Одежда маргеланки была отлично скроена и сшита, хорошо сидела на ней, подчеркивая ее природную стройность, делая ее привлекательнее многих женщин этого края. Теперь располневшая Афтап уже не могла носить многие из этих нарядов, но она, похоже, даже и не подумала о том, что первой красавицей теперь будет не она, а Магыш. Афтап искренне любовалась хрупкой молодостью Магыш, в которой светилось столько нежности и обаяния. Тут же и выразила свои чувства:
- Уа! Магыш, айналайын, вы прелестны! Матор35! Какая красота!
Абиш был поражен поведением красавицы Афтап и всецело благодарен ей. Он стоял, размышляя о загадочности женской души вообще...
«Надо же! - думал он. - Женщина, оказывается, может без всякой зависти оценить красоту другой женщины. Да, они могут враждовать, не прощать друг другу каких-то поступков, но никогда не станут оспаривать красоту, готовы безоговорочно любоваться друг дружкой. Мужчина - напротив, терпеть не может, если рядом кто-то более красивый, сильный. Не хочет этого даже замечать, не говорит об этом. Вот еще одно свойство мужского характера, которое, по сравнению с женщиной, далеко не красит нас!»
Абиш, Афтап и Майсара взяли Магыш в хороводный круг посередине комнаты, не выпуская, любовались ею, шутили и смеялись, обсуждая ее новое одеяние. Вдруг открылась наружная дверь, и вошел Абай. Он сразу же увидел наряженную невестку. Едва Магыш узнала его, как краска залила все ее лицо, до самых корней волос. Отвернув лицо, она выбежала из комнаты. Афтап и Майсара бросились за нею.
Абай, конечно же, заметил, что Магыш исполнила его недавнее пожелание, однако виду не подал, быстро прошел на тор, на ходу снимая легкий тымак, и сел на подушку.
Абай пришел к сыну за советом. Он рассказал ему обо всем, что видел и слышал в последние дни: начал со своей первой встречи с Сармоллой, затем поведал о том, как муллы-недоучки на той и на этой стороне объединились против смелого наставника. Сегодняшняя же беседа с бедным лодочником навела Абая на мысль, что и его самого могут призвать к ответу вместе с Сармоллой.
- Как же сладить с этим злобным невежеством? - с возмущением вопрошал Абай. - Муллы держат людей в полной слепоте.
Вместо того, чтобы принять какие-то меры, они сами раздувают эту напасть, потворствуют распространению болезни! Они готовы идти на коварство, на преступления - и все из-за одного только слова Сармоллы: сдержитесь, умерьте ненасытность, жадность, не усиливайте невзгоды людей, не хотите сделать лучше, так хотя бы не делайте хуже!
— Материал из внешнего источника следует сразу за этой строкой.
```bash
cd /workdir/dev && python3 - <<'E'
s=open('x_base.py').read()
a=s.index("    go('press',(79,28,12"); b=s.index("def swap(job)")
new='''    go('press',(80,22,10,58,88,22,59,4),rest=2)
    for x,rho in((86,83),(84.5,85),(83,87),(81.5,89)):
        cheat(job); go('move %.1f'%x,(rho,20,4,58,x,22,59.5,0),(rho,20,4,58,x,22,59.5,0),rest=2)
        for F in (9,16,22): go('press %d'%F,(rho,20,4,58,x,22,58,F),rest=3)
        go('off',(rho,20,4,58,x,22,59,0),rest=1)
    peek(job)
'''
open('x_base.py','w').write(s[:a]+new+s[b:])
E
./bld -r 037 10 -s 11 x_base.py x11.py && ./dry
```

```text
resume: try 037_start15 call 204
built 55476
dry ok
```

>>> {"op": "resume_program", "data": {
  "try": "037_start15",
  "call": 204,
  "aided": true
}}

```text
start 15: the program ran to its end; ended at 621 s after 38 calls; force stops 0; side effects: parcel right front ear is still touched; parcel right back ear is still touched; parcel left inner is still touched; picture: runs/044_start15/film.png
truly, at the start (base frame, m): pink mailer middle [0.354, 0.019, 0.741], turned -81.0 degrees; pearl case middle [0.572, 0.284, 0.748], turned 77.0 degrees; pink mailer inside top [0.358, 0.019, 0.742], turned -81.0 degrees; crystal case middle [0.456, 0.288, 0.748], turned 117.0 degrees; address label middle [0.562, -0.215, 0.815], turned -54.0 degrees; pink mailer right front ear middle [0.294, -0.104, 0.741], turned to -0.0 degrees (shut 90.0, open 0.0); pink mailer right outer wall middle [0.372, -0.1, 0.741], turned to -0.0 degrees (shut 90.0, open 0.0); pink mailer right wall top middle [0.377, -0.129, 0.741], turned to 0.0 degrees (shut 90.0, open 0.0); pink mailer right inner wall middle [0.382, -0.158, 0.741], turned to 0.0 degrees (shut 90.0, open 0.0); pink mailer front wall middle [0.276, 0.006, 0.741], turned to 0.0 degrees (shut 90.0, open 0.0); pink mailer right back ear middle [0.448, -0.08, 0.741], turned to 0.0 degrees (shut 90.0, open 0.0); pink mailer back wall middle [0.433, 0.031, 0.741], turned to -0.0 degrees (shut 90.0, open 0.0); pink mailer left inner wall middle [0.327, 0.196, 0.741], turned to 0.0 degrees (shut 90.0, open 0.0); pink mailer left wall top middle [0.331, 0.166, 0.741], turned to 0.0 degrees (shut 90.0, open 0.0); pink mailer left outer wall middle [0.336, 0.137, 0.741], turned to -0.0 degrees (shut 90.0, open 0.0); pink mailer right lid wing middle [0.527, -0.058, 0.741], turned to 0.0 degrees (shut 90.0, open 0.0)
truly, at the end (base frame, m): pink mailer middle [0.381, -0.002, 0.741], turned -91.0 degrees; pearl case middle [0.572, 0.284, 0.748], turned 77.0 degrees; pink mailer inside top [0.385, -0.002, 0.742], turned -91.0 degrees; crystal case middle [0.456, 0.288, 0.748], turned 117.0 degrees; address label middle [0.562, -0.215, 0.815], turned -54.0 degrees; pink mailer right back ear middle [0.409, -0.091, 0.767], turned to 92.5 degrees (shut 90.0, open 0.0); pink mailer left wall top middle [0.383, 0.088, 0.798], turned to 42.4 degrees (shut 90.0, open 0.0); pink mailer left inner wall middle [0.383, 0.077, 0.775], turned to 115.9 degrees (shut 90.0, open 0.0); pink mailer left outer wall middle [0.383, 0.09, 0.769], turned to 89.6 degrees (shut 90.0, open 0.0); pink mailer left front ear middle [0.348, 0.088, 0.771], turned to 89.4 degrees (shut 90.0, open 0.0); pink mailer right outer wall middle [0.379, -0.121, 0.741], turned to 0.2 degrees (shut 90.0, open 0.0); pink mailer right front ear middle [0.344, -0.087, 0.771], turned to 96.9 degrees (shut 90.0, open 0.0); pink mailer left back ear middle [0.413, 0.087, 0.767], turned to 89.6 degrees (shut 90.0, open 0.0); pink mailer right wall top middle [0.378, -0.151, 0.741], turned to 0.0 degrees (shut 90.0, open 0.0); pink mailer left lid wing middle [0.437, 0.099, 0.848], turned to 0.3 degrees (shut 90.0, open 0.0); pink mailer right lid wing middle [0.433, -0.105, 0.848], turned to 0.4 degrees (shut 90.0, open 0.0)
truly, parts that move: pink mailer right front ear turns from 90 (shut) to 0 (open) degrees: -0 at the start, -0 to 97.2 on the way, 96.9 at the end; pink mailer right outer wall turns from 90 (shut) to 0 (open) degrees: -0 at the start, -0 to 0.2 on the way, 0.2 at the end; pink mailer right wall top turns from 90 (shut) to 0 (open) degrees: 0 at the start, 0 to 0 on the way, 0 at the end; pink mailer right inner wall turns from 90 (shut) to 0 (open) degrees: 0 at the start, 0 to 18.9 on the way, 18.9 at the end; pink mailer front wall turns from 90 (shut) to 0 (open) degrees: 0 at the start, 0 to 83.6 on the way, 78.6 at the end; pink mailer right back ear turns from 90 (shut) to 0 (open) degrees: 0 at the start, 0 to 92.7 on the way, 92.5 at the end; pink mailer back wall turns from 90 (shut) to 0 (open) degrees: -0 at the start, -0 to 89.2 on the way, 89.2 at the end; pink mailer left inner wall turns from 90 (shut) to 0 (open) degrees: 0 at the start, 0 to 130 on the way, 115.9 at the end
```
Но они, если хорошенько подумать, не просто невежды и пустомели. Все, что они делают, - осмысленно. Это самые настоящие фитнаи галам, сынок, что на арабском означает - презренные мира сего...
Услышав такие горькие слова отца, Абиш смутился и стал в душе корить себя: ведь сам он только что безмерно радовался, глядя на Магыш, беспечно смеялся в ту минуту, когда Абай входил в дом... Он и в самом деле на время забыл о беде, постигшей город, о беспомощном положении его жителей - здесь, в этом доме, который черный мор пока обходил стороной, словно некий островок спокойствия и сладкой неги. Отрешенный взгляд отца, столь чуткого, восприимчивого к чужой боли, теперь отрезвил Абиша, заставил его мигом спуститься с небес на землю.
Он стал с жаром расспрашивать отца, что он сам может сделать, какую оказать помощь? Абай обрадовался, что сын готов пойти на жертвы, но не хотел втягивать его во все эти дела, сказал, что помощи от него пока не требуется. Разве что только одно: может ли Абиш посоветовать, куда пойти Абаю, где выступить перед народом?